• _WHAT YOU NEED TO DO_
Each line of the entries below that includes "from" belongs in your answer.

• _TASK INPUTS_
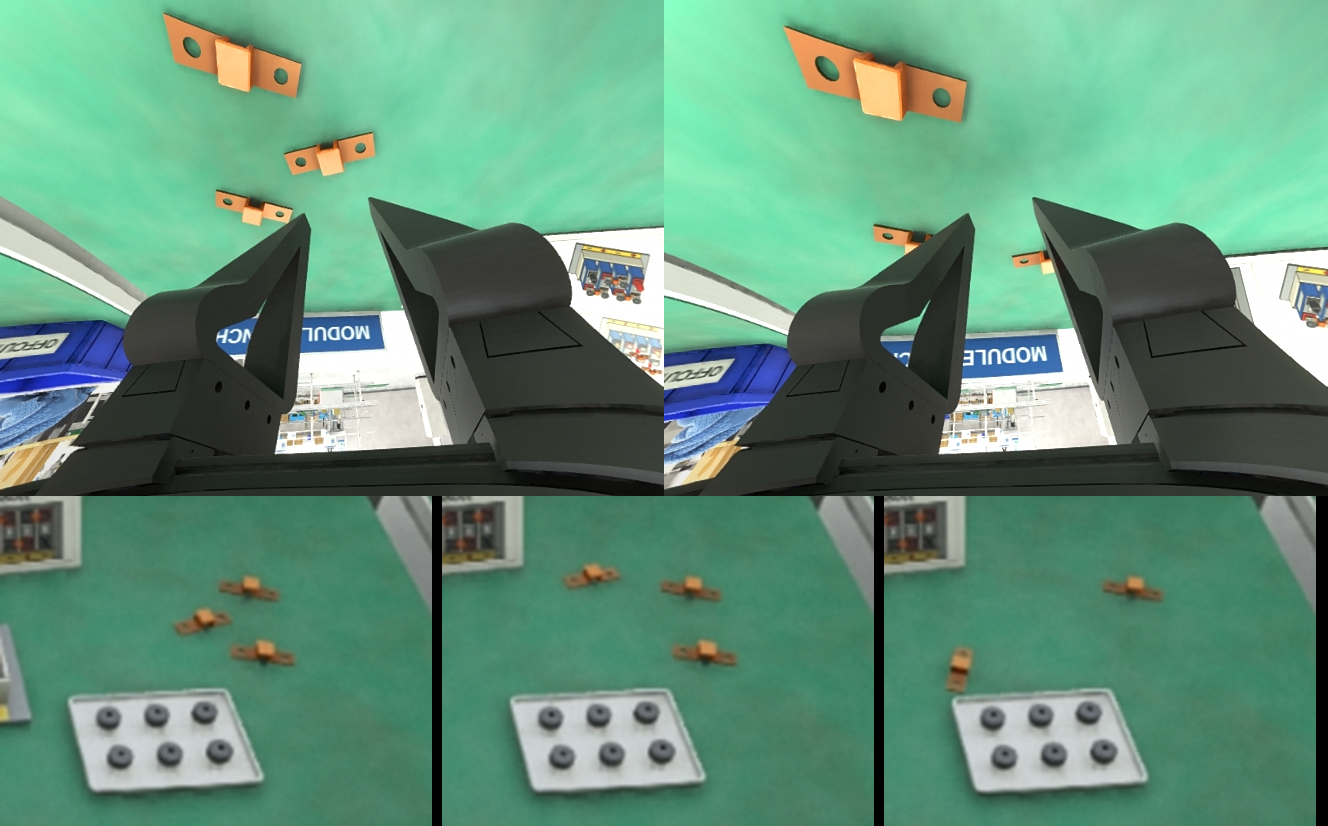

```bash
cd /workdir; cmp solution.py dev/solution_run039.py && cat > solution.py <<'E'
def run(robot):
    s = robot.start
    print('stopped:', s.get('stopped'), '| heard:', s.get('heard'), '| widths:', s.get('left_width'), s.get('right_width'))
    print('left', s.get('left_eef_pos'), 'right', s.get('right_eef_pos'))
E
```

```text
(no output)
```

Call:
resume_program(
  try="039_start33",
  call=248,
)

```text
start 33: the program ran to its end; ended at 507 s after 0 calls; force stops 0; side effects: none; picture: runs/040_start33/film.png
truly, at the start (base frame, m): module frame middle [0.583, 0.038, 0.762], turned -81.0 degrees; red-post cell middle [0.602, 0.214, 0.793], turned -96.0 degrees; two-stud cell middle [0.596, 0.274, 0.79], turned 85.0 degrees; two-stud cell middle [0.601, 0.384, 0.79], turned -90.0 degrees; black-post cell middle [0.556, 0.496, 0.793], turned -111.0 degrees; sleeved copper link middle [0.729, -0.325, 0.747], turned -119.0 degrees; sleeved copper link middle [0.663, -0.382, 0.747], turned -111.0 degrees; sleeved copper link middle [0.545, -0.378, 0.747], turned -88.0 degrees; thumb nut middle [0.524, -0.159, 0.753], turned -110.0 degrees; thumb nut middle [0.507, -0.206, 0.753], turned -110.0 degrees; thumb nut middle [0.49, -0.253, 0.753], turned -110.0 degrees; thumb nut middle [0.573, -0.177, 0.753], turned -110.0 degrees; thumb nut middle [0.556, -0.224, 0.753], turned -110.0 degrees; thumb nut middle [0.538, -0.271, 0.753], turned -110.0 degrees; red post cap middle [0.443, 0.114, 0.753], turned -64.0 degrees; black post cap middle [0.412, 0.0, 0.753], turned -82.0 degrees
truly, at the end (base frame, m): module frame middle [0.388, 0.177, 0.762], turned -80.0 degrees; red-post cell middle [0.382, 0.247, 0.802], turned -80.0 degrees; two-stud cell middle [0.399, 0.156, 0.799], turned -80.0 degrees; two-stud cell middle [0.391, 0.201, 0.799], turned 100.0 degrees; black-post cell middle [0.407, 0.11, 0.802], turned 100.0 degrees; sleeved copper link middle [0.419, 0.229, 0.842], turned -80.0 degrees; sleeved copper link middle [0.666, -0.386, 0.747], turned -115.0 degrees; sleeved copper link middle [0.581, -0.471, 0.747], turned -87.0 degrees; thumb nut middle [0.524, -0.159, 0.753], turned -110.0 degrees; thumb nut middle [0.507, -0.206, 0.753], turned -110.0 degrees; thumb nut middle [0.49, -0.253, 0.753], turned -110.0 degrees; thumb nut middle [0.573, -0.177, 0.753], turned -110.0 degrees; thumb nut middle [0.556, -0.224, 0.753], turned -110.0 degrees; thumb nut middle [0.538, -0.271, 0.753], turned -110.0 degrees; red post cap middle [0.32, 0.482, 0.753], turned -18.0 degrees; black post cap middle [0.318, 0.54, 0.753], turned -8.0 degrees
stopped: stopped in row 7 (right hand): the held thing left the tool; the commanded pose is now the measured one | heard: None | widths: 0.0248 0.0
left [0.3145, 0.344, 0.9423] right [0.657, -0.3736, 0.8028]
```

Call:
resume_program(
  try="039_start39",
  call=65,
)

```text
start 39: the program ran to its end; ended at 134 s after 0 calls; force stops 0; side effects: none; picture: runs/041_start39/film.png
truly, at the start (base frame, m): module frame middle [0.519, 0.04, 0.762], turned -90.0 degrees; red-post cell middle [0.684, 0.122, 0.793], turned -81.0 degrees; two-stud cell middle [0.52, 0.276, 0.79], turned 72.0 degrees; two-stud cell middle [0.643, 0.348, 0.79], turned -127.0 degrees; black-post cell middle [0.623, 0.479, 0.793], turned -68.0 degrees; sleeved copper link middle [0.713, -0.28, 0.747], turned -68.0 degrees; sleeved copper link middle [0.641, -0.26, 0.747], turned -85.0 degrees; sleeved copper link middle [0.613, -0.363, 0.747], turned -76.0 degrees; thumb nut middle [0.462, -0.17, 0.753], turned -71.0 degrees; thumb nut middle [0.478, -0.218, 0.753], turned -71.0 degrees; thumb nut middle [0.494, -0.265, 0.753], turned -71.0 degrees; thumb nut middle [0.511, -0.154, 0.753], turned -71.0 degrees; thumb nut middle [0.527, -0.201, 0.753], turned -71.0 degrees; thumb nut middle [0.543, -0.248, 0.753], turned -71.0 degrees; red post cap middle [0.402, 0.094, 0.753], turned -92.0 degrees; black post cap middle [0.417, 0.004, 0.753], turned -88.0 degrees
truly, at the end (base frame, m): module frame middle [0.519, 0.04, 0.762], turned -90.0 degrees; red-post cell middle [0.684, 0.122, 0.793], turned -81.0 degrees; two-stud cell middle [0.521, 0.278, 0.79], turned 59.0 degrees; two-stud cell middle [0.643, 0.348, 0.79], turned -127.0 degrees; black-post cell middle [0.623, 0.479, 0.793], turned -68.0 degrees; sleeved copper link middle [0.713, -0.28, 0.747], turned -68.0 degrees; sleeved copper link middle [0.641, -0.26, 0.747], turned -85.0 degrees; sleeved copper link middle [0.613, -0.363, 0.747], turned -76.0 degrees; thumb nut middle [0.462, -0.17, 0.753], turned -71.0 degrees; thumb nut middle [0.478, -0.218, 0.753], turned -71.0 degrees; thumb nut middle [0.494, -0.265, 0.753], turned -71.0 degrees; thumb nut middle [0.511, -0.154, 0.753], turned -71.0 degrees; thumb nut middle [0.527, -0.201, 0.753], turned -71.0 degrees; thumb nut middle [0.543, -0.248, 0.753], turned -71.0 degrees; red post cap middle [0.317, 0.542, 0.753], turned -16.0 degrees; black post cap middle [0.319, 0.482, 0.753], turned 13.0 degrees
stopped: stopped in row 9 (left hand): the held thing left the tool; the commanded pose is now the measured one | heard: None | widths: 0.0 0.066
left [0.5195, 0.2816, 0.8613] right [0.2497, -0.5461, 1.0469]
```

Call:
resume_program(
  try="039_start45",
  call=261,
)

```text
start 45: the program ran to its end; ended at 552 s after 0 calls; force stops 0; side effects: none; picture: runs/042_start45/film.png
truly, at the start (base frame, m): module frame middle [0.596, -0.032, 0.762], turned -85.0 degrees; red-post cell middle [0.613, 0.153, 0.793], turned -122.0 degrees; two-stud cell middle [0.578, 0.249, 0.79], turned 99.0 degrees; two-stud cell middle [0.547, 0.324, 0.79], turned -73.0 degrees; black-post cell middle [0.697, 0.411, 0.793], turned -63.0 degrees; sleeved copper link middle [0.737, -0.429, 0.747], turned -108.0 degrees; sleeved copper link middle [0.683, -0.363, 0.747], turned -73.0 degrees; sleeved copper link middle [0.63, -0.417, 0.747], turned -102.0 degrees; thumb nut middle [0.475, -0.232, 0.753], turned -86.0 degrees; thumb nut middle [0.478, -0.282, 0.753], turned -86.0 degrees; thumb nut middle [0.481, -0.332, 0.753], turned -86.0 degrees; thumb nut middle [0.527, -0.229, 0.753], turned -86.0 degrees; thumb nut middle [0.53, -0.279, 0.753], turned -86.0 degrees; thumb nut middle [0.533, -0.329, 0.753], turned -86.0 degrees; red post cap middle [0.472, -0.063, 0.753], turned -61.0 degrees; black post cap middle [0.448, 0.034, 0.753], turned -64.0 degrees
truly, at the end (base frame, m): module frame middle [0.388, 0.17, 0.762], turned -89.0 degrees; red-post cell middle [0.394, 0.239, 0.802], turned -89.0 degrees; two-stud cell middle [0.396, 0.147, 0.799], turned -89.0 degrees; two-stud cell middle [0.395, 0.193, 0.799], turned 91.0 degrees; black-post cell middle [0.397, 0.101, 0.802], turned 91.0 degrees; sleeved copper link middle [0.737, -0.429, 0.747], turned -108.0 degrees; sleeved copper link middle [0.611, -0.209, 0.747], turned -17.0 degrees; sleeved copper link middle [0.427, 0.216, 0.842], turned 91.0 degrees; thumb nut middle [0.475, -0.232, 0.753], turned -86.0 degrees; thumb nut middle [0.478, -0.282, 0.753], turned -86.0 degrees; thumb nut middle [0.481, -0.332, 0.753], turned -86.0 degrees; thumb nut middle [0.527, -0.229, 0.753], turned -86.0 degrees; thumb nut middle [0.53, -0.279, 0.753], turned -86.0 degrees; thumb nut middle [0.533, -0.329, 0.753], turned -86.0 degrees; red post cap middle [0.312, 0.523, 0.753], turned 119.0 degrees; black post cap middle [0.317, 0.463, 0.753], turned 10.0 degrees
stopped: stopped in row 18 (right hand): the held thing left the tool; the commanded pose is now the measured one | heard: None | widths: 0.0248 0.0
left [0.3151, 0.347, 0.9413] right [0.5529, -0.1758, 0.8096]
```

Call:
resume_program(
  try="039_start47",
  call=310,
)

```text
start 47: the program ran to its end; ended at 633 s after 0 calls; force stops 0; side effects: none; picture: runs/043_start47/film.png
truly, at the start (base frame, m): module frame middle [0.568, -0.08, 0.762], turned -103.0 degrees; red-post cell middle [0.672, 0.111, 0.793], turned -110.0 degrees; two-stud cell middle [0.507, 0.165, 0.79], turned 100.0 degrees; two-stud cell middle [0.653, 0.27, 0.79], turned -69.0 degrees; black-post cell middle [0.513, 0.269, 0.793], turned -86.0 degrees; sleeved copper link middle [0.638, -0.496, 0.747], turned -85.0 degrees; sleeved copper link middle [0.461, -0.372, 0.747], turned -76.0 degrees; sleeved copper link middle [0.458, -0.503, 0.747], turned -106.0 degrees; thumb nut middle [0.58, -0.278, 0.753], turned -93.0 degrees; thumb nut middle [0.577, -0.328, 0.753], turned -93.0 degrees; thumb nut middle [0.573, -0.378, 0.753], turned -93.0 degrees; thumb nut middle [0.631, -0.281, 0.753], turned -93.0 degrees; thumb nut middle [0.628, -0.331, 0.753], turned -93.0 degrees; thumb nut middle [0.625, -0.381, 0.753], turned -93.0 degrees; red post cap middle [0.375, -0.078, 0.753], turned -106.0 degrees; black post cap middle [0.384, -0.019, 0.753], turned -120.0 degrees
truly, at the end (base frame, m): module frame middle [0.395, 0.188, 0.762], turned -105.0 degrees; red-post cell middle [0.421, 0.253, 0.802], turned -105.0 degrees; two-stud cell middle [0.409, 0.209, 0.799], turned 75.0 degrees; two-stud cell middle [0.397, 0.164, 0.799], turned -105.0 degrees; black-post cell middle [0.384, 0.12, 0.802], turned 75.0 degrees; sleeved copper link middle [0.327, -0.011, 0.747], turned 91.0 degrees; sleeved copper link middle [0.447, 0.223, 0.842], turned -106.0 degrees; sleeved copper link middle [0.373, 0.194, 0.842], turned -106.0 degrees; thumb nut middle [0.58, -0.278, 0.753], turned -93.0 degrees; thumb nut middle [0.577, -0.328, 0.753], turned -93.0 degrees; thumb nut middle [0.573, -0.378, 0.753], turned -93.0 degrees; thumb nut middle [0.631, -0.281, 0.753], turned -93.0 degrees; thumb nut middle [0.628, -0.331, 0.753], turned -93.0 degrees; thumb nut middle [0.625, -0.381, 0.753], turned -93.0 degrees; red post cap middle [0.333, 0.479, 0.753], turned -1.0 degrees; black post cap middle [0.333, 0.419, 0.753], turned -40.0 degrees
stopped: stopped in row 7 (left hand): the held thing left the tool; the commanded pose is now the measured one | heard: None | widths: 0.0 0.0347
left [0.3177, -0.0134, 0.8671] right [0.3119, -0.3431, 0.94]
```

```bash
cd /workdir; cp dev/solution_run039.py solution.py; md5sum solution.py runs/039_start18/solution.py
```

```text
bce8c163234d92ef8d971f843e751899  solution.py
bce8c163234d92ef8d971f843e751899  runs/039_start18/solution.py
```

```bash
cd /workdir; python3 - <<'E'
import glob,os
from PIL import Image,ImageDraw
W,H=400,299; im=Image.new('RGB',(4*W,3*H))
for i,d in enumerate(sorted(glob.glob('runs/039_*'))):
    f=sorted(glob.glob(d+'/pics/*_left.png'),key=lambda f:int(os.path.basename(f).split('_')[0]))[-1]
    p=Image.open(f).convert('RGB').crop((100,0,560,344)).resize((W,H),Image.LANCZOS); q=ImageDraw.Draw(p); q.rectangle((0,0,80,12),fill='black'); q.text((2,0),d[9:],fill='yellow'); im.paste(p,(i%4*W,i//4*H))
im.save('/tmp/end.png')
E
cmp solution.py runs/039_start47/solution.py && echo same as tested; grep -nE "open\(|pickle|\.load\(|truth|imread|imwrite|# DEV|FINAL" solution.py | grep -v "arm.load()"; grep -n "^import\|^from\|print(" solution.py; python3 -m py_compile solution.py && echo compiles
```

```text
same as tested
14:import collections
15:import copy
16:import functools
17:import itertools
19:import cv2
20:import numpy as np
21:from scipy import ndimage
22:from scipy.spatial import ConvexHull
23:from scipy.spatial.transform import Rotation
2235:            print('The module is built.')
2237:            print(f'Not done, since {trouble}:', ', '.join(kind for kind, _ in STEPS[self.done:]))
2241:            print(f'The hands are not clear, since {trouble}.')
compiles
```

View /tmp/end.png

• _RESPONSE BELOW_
from PIL import Image,ImageDraw
cmp solution.py runs/039_start47/solution.py && echo same as tested; grep -nE "open\(|pickle|\.load\(|truth|imread|imwrite|# DEV|FINAL" solution.py | grep -v "arm.load()"; grep -n "^import\|^from\|print(" solution.py; python3 -m py_compile solution.py && echo compiles
21:from scipy import ndimage
22:from scipy.spatial import ConvexHull
23:from scipy.spatial.transform import Rotation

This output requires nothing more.